UAE VAT: Maximize Input Tax Recovery on SWIFT – New Rules


SWIFT Charges and VAT: Clarifying Invoicing and Input Tax Recovery for Banks

  • Public Clarification VATP041 by the Federal Tax Authority (FTA) replaces Public Clarification VATP036, addressing VAT treatment of international bank charges incurred through the SWIFT system.  
  • This update focuses on how Financial Institutions can recover VAT on these charges and the required documentation.

Understanding SWIFT Charges and VAT

  • UAE Financial Institutions incur international bank charges when using the SWIFT system for transactions with banks outside the UAE.
  • While SWIFT messages evidence these charges, they don’t meet all the requirements of a valid Tax Invoice under UAE VAT law.
  • Financial Institutions can recover VAT paid under the reverse charge mechanism only if these costs relate to making taxable supplies. They must also hold the necessary supporting documents.
  • This clarification applies specifically to SWIFT services, not other services.

Key Changes: Tax Invoices and SWIFT Messages

  • Typically, Financial Institutions are required to issue Tax Invoices to themselves for these SWIFT-related supplies.  
  • However, the FTA acknowledges the administrative burden on Financial Institutions to issue invoices for the high volume of daily SWIFT transactions.
  • To simplify this, a SWIFT Message is now acceptable as sufficient evidence of the supply, provided it contains specific information.  

Required Information in a Qualifying SWIFT Message

  • For a SWIFT Message to be accepted as valid evidence, it must include:
    • Name and address of the bank outside the UAE (SWIFT sender/supplier).  
    • Name of the UAE Financial Institution receiving the service (SWIFT receiver/customer).  
    • Date of the transaction.  
    • SWIFT Message reference number.  
    • Transaction reference number.  
    • Description of the transaction.  
    • Consideration charged and currency used.  
  • A SWIFT Message containing all the above information is termed a “Qualifying SWIFT Message.”  
  • If a Financial Institution has a Qualifying SWIFT Message, it does not need to issue a Tax Invoice to itself.

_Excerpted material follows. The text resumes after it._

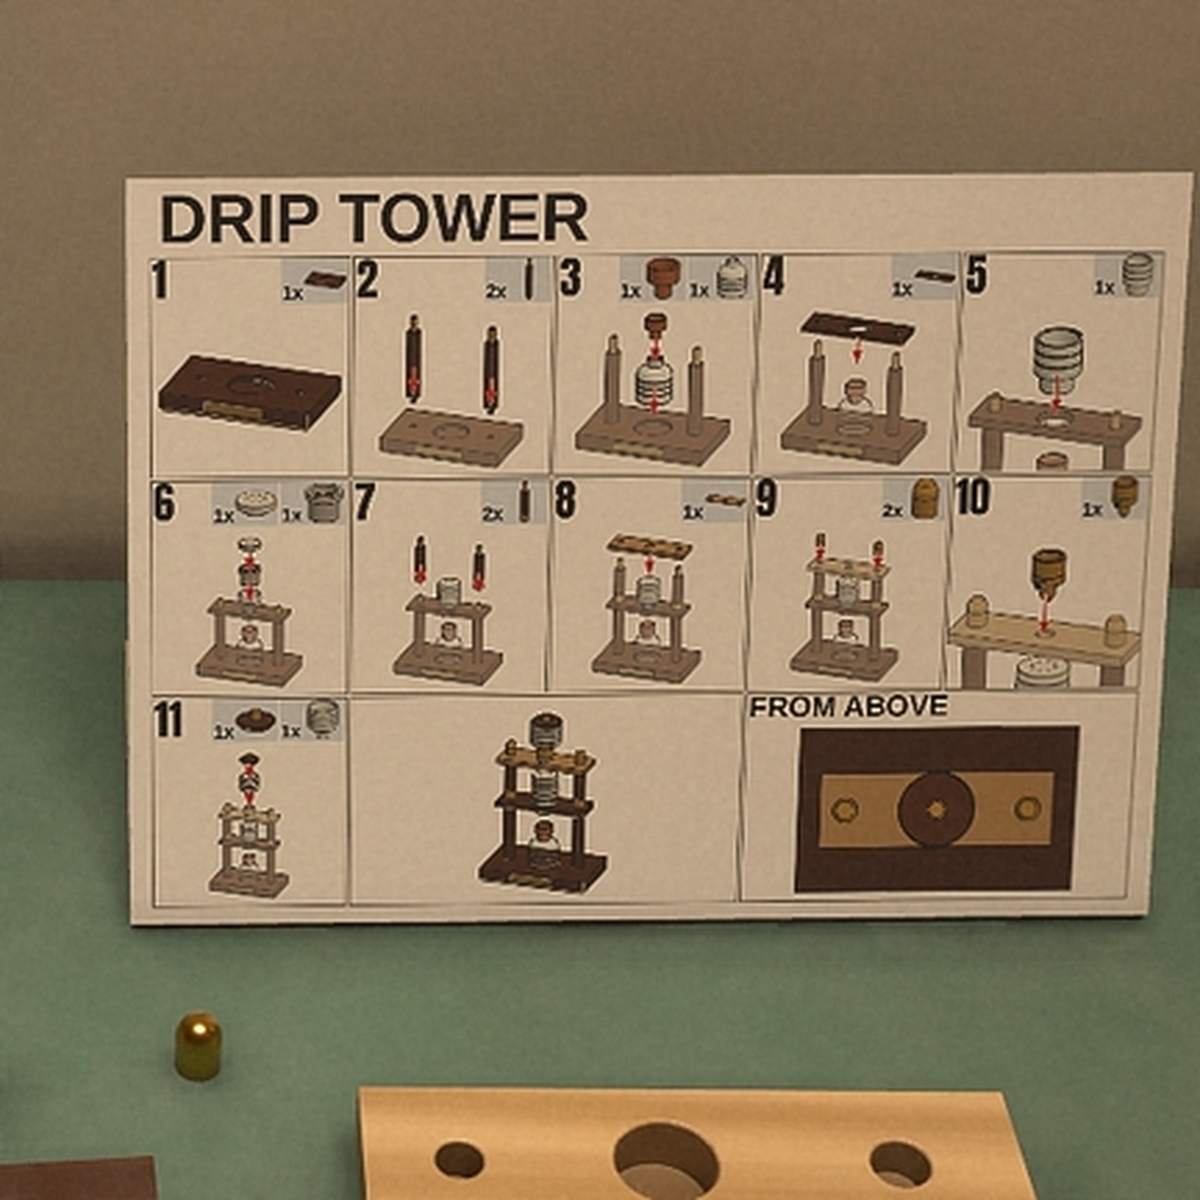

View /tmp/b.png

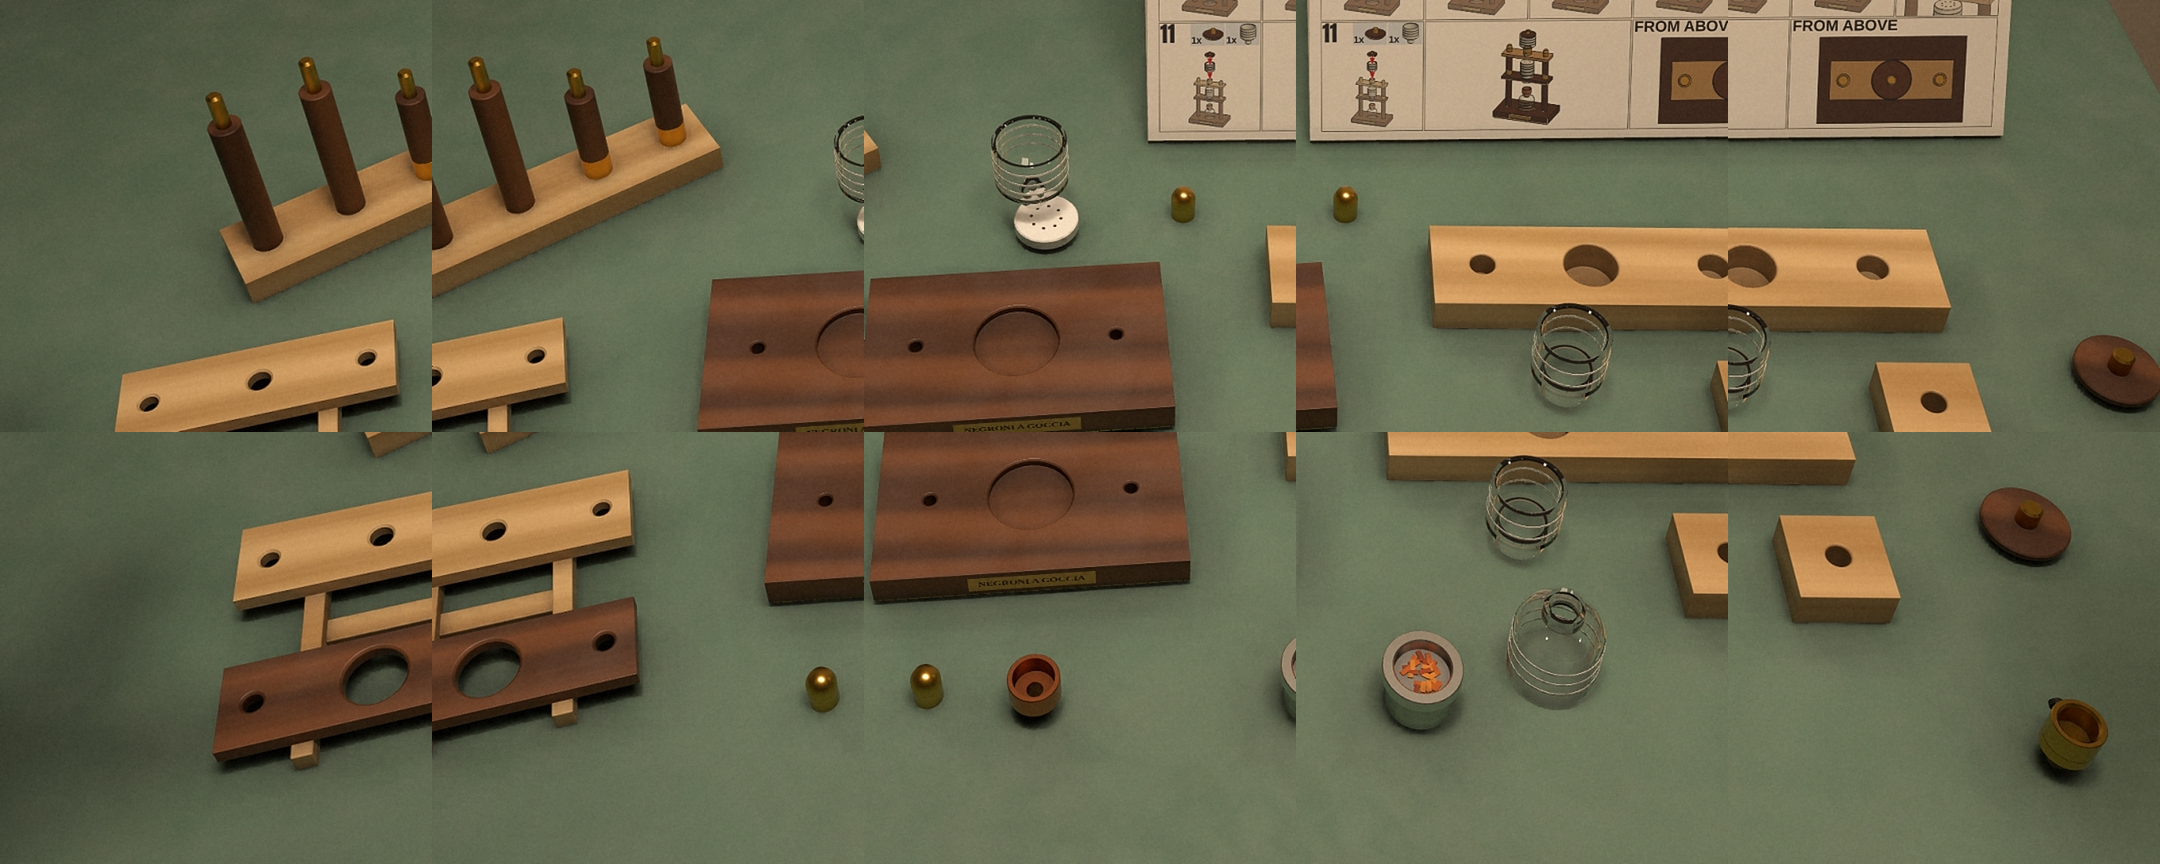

Input Tax Recovery Conditions

  • Financial institutions can recover Input Tax on SWIFT charges only if the cost was incurred for making Taxable Supplies.  
  • A Qualifying SWIFT Message is acceptable evidence under Article 55(1)(a)(3) of the VAT Decree-Law to support Input Tax recovery.  
  • However, Input Tax recovery is allowed only to the extent that the SWIFT costs are directly linked to making Taxable Supplies.  

Conclusion

  • VATP041 clarifies specific aspects of the VAT treatment of SWIFT charges, aiming to balance compliance with practical considerations for Financial Institutions.
  • Financial institutions must ensure they obtain and retain Qualifying SWIFT Messages and properly link the costs to taxable supplies to recover Input Tax.